Борода угрюмо прощался с родиной, приложив волосатые ладони к автомобильному стеклу. Степанида весело сучила лапками, устраивая в машине гнездо из старого шарфа. Следователь чесал затылок, улыбаясь новой компании. По дороге познакомились. Следователь оказался Матвеем Ивановичем Матузковым, служил в должности следователя по особо важным делам, в чине капитана. Сказал, что подчинённых у него много, а толковых не хватает. Сетовал на то, что в одиночку на службе не справляется. Домовой молчал.
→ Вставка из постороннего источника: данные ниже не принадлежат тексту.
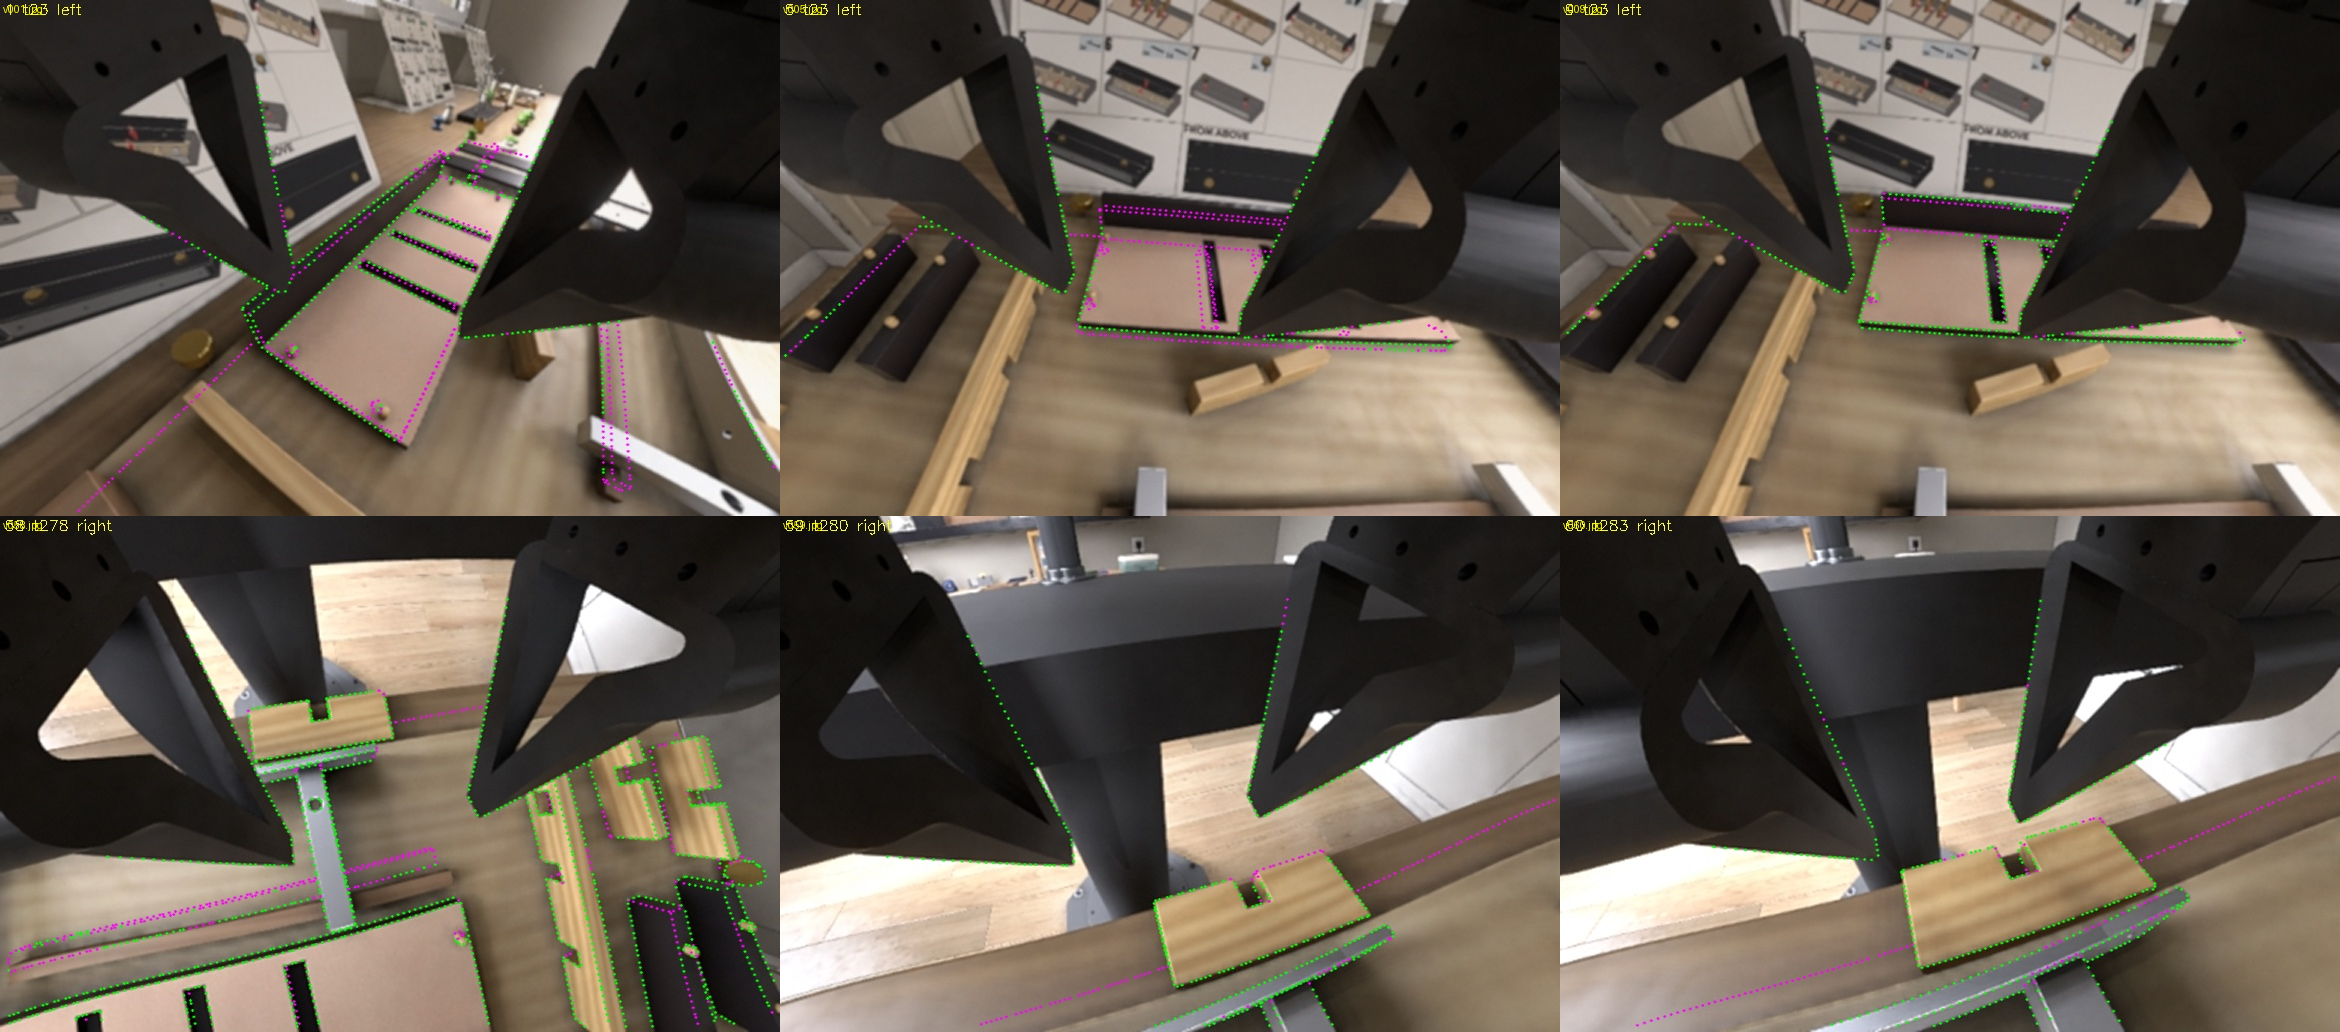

Последние лет двадцать он жил, не слыша человеческой речи. Дом Плотниковых был полон лишь старыми пожелтевшими воспоминаниями. Непривычно было теперь говорить с человеком, принимать нового хозяина. Только Степанида была беспечна, как истинная женщина.
Старые ели прощально махали лапами. Многое видел хутор Кривой, но впервые на его веку человек и нечисть объединились против бессмысленной злобы, глупой утехи и горькой беды. «Что за времена настали?», – думал Матузков, а домовой про себя повторял: «Я покинул родимый дом, голубую оставил Русь. В три звезды березняк над прудом теплит матери старой грусть. Золотою лягушкой луна распласталась на тихой воде. Словно яблонный цвет, седина у меня пролилась в бороде».